If you are in that situation and you're considering bodging everything together as recommended here, please leave me a comment. I'm just curious to know how endemic the issue really is.

Grav

Written by Oli on Thursday, 12 April 2007. Tagged with webdev, javascript, <rant>. Read 2412 times. If you liked it, please give it a digg.

#1 /* 17 months, 23 days ago */
Right you are. When we first re-launched IconBuffet, all the assets were rolled together. In the process of debugging a CSS problem that popped up the next day, I unrolled the assets and never got around to fixing it. It's fixed now; thanks for the friendly prod!
#2 /* 17 months, 23 days ago */
(Well, don't look now, because I had to un-roll the JS again for the moment. But the CSS is in better shape, and I'll keep working on the JS.)
#3 /* 17 months, 23 days ago */
Nice Post!
#4 — Author comment /* 17 months, 23 days ago */
Firstly, thanks for getting back to me Scott.

What's the reasoning behind the querystrings on the resource urls? I agree that that's a pretty essential thing to have when you're still working on the code to prevent caching, but in the meanwhile it's making people download the files every time they come back to visit you.

Otherwise it looks like you're well on track to getting things sorted =) I really love the design, by the way... Great work.
#5 /* 17 months, 20 days ago */
The query strings are automatically appended by Rails, but they're based on the last-modified stamp on the asset, so they only change when the files are changed (or in practice, the last time we deployed.) Now that I think of it, it'd be cool if the query-string was a hash of the file contents, so that it was only re-fetched if the file was actually stale. Sounds like a Rails patch/plugin idea for somebody to implement.
#6 — Author comment /* 17 months, 20 days ago */
That's a clever idea they've got there. But why do all the files have the same QS? Surely you didn't add them all at precisely the same point? Or does it work out the QS when you "compile" (or whatever you crazy rails kids call it these days)?

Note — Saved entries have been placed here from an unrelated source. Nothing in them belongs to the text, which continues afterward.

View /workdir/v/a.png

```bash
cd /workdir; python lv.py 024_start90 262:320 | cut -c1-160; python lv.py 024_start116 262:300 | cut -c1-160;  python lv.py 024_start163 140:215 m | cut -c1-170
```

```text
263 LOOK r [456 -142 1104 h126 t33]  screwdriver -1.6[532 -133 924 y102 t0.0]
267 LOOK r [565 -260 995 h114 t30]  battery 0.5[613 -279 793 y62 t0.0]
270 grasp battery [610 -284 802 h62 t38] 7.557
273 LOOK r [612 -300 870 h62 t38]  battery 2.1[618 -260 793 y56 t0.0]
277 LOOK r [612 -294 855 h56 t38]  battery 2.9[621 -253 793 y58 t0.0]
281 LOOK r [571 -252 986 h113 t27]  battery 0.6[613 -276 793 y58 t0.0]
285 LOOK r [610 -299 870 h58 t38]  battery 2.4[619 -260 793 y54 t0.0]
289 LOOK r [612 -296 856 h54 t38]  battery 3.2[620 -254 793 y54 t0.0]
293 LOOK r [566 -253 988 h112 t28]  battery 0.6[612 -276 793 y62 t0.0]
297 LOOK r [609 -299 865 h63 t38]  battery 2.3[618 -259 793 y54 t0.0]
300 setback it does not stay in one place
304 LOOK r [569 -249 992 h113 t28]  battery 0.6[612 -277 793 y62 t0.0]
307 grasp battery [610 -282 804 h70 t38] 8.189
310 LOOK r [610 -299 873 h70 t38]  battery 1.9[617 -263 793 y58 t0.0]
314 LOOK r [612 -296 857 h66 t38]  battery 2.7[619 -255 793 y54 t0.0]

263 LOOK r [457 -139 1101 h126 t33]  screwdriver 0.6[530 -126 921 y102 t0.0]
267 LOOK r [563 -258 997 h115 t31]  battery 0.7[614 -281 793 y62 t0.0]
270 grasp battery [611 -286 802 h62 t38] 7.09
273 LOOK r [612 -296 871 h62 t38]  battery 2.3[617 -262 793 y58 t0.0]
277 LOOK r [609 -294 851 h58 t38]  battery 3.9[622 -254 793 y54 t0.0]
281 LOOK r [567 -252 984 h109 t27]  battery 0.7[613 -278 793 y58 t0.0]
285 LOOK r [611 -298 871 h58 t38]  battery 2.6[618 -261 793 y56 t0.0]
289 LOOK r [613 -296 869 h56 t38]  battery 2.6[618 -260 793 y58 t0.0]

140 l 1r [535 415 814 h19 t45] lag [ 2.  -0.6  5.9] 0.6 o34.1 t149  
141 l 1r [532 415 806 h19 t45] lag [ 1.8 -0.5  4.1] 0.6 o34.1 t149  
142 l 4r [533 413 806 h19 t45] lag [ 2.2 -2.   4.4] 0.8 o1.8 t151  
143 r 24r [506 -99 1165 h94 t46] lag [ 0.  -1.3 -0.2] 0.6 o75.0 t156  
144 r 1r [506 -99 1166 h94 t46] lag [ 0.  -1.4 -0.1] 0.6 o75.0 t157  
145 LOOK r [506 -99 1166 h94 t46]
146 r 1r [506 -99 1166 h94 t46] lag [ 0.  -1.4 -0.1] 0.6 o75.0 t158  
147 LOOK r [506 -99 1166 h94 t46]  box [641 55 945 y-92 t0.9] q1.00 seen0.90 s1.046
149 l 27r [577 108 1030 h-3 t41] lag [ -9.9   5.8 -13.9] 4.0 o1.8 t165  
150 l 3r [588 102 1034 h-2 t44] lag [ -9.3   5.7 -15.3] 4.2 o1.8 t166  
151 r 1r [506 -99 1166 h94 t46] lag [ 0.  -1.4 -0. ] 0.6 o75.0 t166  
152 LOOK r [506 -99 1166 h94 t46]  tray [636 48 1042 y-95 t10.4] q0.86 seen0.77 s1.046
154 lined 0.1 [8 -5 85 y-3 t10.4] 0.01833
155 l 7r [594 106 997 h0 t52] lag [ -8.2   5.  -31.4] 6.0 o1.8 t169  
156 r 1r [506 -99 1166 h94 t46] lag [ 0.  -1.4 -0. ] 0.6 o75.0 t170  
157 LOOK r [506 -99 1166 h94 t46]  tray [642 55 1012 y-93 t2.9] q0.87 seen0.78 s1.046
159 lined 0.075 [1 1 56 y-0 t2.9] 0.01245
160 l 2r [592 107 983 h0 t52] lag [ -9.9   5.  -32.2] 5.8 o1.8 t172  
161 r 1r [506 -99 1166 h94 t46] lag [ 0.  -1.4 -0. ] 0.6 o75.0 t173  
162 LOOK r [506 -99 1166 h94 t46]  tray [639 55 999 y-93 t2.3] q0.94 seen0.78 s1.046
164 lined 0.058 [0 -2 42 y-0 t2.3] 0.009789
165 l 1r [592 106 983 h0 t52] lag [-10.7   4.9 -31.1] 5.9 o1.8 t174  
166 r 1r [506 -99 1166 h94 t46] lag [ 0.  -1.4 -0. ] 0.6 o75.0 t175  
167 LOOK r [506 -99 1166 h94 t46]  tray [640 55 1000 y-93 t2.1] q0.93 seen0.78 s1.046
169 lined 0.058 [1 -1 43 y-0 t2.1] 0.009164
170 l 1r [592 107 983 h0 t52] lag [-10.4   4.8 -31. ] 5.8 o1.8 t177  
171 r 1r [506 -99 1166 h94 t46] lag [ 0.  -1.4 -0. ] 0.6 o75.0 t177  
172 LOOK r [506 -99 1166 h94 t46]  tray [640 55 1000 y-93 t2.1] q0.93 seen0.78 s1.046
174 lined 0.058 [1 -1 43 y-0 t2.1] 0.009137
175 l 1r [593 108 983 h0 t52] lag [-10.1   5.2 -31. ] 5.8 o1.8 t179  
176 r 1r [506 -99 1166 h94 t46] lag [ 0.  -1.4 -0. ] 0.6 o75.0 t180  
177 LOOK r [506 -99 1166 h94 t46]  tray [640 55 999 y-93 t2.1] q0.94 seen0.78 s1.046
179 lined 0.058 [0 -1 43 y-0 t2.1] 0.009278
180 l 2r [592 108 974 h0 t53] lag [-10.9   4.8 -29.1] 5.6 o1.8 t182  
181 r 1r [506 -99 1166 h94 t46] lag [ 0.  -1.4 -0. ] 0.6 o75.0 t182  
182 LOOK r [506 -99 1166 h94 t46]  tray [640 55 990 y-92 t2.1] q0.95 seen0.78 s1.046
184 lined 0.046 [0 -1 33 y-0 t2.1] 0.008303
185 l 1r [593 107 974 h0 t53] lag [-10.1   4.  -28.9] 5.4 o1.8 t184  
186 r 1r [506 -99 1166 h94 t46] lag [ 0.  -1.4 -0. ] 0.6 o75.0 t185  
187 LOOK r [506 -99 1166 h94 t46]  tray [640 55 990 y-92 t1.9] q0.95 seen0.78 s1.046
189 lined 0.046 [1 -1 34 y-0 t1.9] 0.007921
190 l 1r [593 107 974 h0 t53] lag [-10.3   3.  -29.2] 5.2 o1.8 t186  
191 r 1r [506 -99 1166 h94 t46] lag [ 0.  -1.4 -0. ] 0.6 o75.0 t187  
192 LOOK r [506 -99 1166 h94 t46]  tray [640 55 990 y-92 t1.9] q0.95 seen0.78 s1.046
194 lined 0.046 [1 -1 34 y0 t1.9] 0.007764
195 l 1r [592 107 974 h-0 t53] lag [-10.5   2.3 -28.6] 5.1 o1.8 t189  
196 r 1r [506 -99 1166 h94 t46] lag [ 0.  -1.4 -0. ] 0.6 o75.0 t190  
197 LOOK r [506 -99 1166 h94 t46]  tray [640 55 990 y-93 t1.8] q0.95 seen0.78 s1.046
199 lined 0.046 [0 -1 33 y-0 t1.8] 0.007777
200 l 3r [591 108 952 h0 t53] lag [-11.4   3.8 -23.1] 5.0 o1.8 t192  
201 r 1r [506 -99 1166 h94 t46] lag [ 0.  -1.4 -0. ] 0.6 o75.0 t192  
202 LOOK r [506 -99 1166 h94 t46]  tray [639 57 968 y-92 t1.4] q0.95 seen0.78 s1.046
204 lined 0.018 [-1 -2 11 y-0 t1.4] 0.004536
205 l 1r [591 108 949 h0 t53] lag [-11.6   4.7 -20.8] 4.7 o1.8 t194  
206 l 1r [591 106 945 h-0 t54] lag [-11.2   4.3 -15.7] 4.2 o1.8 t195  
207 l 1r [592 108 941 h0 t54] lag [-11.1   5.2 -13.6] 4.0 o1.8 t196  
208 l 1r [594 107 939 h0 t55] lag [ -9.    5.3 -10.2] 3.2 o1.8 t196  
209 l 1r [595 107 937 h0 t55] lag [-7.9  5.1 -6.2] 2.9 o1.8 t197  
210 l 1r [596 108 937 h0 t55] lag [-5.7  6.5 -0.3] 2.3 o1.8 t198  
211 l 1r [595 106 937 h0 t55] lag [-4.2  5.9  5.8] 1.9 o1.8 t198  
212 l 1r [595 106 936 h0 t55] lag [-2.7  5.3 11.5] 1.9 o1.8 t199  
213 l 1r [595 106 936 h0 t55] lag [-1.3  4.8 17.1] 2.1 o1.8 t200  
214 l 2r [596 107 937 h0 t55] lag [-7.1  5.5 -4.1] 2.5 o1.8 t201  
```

The coupling between back-end and front-end sounds hideous though. I'm not a Rails developer. I've barely touched it but needing to bake that level of "knowledge" into the process seems quite an alien concept to me...

My ASPNET backend knows nothing about my CSS. It's just a line of HTML in the template as far as it's concerned. And I like it that way. Server side things interfering with the output (especially where standards are involved) inevitably ends up in something cocking up and one set of browsers getting different mark-up that's incompatible with your styling.

Perhaps that's just ASPNET. Perhaps Ruby does all this out of an innocent interest in your files, but yeah, automated tampering scares me.